Drivers of Mosquito Abundance in the High Sierra Alpine.
Mosquito populations can be vastly abundant within the Eastern Sierra Nevada Mountains. What is driving their abundance and seasonal replication is not totally understood. While there are native vertebrate hosts in the Sierras, their population abundances remain relatively low. However, humans seeking outdoor recreation opportunities can, in some places, be the most abundant host type. How much are we within these areas driving the presence and abundance of mosquito populations? We'll attempt to answer this question by collecting blood-fed and performing genetic bloodmeal analysis.
Carry-over effects from vaccinating dogs against Leptospira in rural Madagascar.
Leptospira is a globally distributed zoonotic bacteria that infects all mammals and causes approximately 59,000 human deaths globally per year. Rural areas of the global south, such as Madagascar, are disproportionately affected by leptospirosis. Vaccinating dogs against leptospirosis, a common control measure in the global north, is not widely used in rural Madagascar.

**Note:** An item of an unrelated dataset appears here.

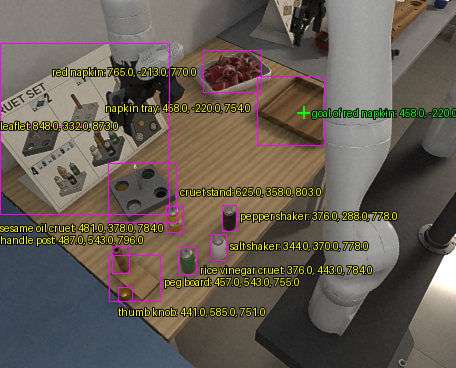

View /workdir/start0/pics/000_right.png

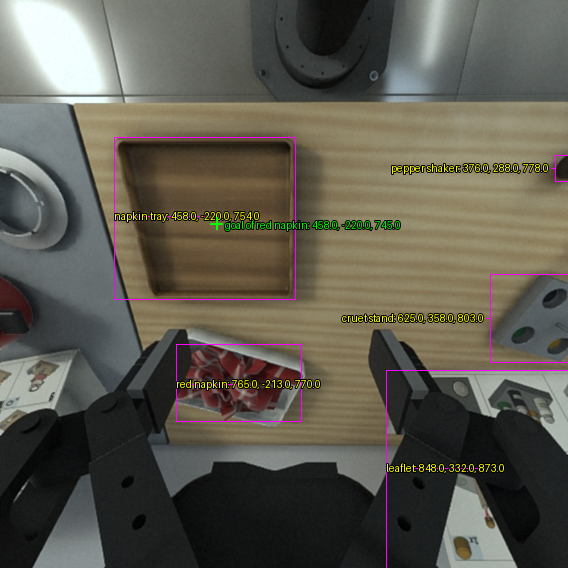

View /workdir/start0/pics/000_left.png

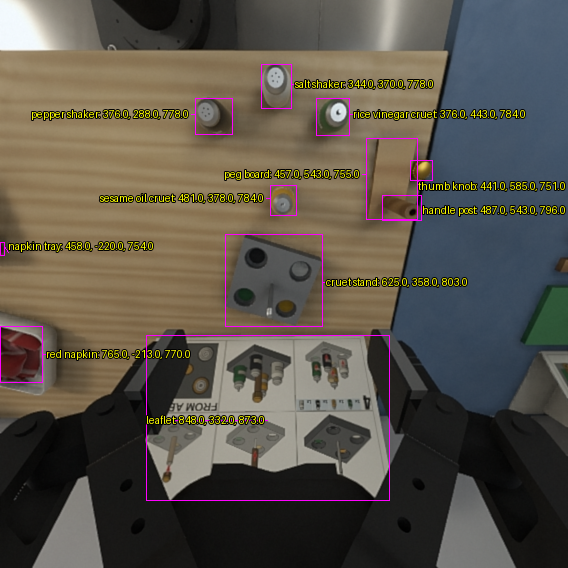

We are using modeling-based approaches and an experimental intervention to study the effects vaccination dogs will have on community-level prevalence in dogs, wildlife, and people.
Predicting zoonotic disease exposure risk in the face of anthropogenic land-use change in rural Madagascar.
Through understanding and mapping the underlying parasite-host-environmental linkages, we can make spatially explicit predictions on the risk of zoonotic spillover and use those to forecast risk in new places, times, and climatic conditions. Anthropogenic disturbances alter the presence of zoonotic diseases, as well as the way in which people and animals utilize the landscape. We are trying to understand what environmental variables and disturbance types influence prevalence across a suite of parasites and if these predictions correlate with the probability of infection in people utilizing high-risk spaces.
Adapting an Internet of Things approach to small mammal movements.
Animal movement data derived from tracking devices is vital to informing the ecology of animals and informing management decisions pertaining to their well-being. However, tracking animals is often limited by the weight, battery life, and cost of GPS collars, which are best suited for tracking small numbers of large animals. The advent of internet of things technologies, such as those used in asset tracking systems such as store-theft monitoring systems, is revolutionizing the field of movement ecology by making it possible to track large numbers of small species. One implication of using this technology is the ability to better understand “close-contacts” disease transmission events and develop better tools for forecasting outbreaks before they decimate animal populations or spillover into humans. However, designing these systems, which are built “ground-up” and are therefore heavily influenced by users’ design choices, needs to be done with careful consideration. We are working to develop and field-test a user-friendly, interactive interface for designing an optimal small mammal tracking system.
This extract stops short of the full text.